Vast improvement over the first. This is one of the most solid games I’ve ever played. I have nothing bad to say about it unless it is forced criticism such as…the platforming sections were linear and the puzzles were easy…yeah okay sure, but they were wonderful as they were. Pure gold.
The story is excellent, and as per the last game, I absolutely loved all the characters. The bad guy was less bumbling in this one. Actually he wasn’t bumbling at all, but was a real power-hungry, scarred eastern European man who would stop at nothing to reach his goal. There is a funny dynamic between Drake and the two female characters, one of whom he had a relationship blooming in the last game, and one of whom he presumably had a relationship with some other time past. They are all very funny together.
The environments were pretty impressive last time, though they became boring and repetitive the more you had to look at them and backtrack through them. This time, they are even more awe-inspiring and they are much better integrated into the gameplay. I remember in the last game my biggest problem was that the platforming and the combat were divorced from one another, and that neither really utilized the awesome environments as much as they could have. This game integrates all those things masterfully.

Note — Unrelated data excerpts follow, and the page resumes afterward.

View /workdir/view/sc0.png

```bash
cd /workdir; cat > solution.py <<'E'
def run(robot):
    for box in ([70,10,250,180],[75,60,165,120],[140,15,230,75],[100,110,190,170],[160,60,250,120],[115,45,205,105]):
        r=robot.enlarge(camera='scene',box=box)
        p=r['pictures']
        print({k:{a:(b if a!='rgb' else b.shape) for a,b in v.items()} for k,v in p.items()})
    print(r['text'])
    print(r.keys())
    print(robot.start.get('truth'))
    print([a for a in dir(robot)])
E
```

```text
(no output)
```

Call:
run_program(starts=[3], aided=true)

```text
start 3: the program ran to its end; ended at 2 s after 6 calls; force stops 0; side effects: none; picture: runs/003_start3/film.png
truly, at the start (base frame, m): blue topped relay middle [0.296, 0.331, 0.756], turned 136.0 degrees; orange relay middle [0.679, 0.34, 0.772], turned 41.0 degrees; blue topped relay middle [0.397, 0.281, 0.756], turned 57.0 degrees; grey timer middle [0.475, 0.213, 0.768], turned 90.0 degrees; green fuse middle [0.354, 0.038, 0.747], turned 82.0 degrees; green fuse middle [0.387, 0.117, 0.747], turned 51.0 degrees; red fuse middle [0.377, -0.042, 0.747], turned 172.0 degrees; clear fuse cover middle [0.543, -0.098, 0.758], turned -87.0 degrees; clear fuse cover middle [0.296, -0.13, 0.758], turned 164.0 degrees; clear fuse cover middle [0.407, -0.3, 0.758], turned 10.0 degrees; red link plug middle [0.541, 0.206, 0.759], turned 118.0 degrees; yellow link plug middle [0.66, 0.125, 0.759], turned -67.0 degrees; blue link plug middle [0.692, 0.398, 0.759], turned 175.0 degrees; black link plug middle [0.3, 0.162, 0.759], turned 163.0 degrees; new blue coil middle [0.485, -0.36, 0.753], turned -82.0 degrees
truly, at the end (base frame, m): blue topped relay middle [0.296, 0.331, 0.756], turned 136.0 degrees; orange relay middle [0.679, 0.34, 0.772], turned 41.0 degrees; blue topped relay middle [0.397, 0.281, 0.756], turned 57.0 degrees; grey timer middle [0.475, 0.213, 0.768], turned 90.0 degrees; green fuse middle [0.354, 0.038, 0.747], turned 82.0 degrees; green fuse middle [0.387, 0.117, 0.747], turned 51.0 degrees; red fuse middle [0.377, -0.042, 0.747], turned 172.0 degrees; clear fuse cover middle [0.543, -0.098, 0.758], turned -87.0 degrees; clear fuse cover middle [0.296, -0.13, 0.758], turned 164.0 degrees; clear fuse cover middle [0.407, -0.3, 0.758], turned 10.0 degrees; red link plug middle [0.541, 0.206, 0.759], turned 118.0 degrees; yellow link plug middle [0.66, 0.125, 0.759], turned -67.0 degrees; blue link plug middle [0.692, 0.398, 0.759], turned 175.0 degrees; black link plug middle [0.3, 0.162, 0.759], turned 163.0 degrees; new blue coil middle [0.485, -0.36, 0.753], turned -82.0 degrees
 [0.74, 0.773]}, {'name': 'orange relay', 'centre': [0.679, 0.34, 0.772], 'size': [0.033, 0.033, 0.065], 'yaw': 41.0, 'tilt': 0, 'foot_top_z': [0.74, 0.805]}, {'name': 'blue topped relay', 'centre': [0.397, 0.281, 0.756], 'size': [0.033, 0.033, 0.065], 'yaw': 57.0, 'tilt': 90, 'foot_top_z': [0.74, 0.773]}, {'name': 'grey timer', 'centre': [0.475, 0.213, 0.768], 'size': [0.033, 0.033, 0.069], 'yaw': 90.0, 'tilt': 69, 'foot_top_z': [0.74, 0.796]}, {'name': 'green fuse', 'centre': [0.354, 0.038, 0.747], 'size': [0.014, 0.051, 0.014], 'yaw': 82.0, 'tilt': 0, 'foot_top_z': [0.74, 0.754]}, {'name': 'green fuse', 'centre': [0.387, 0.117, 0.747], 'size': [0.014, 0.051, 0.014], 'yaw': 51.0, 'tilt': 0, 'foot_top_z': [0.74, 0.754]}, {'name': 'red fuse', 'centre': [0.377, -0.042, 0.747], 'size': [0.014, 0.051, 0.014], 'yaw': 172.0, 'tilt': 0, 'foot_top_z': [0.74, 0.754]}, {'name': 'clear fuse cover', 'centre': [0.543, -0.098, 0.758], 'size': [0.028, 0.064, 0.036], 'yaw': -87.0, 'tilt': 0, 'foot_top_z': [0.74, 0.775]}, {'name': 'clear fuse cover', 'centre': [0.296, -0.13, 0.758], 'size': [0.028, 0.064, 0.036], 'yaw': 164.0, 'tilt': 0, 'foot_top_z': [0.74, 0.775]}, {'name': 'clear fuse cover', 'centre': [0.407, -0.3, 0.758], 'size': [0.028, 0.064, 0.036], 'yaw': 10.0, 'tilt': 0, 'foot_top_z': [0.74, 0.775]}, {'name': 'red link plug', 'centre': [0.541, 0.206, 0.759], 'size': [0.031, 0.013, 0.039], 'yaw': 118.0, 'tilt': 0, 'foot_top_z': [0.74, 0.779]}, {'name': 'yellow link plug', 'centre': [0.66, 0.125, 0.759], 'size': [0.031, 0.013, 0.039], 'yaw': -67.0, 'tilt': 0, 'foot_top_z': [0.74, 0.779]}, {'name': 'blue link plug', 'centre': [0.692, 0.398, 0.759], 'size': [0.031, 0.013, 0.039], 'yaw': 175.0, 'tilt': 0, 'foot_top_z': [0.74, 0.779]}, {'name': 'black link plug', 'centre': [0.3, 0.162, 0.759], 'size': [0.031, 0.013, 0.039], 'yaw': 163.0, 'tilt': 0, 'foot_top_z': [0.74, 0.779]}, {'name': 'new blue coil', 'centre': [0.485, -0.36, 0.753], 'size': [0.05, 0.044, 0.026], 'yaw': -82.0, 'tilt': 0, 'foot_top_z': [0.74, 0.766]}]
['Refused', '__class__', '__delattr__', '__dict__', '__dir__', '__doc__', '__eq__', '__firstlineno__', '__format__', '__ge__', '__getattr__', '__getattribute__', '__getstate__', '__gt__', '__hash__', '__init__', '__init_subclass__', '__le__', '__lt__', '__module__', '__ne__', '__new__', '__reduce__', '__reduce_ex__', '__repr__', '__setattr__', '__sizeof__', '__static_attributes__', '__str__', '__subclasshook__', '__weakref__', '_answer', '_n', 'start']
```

The combat is much more fun this time around. I’m not 100% clear on why that is the case, since the guns and things were basically the same. It must be more on the combat encounter designs. As in, the first game, you just squat behind cover and shoot moving ducks through many waves of enemies. This game requires more movement. There are also more places to move, as the levels expand vertically and in all directions. You can flank more, find more hidden weapons, enemies move around more and so on. There are no more endless waves of enemies. There is a new “stealth” element that was absent from the first game and adds much here. If you take out all enemies in an area without being detected, reinforcements don’t come. The melee fighting is MUCH better this time too. You can do stealth kills, kills from cover, different enemies trigger different melee sequences where you might have to push a button here and there to block and counter. It’s much more cinematic and choreographed, which works well.
I liked the mythical enemies in this game better too. The first ones amounted to zombies. This one has yetis! And they don’t just mindlessly run at you like the zombies did, but they are super strong and fast and agile, much more exciting to face off against.
The game overall is incredibly cinematic. It’s like playing a 10-hour action movie. Highly highly highly recommended. Hopefully the third one is this good!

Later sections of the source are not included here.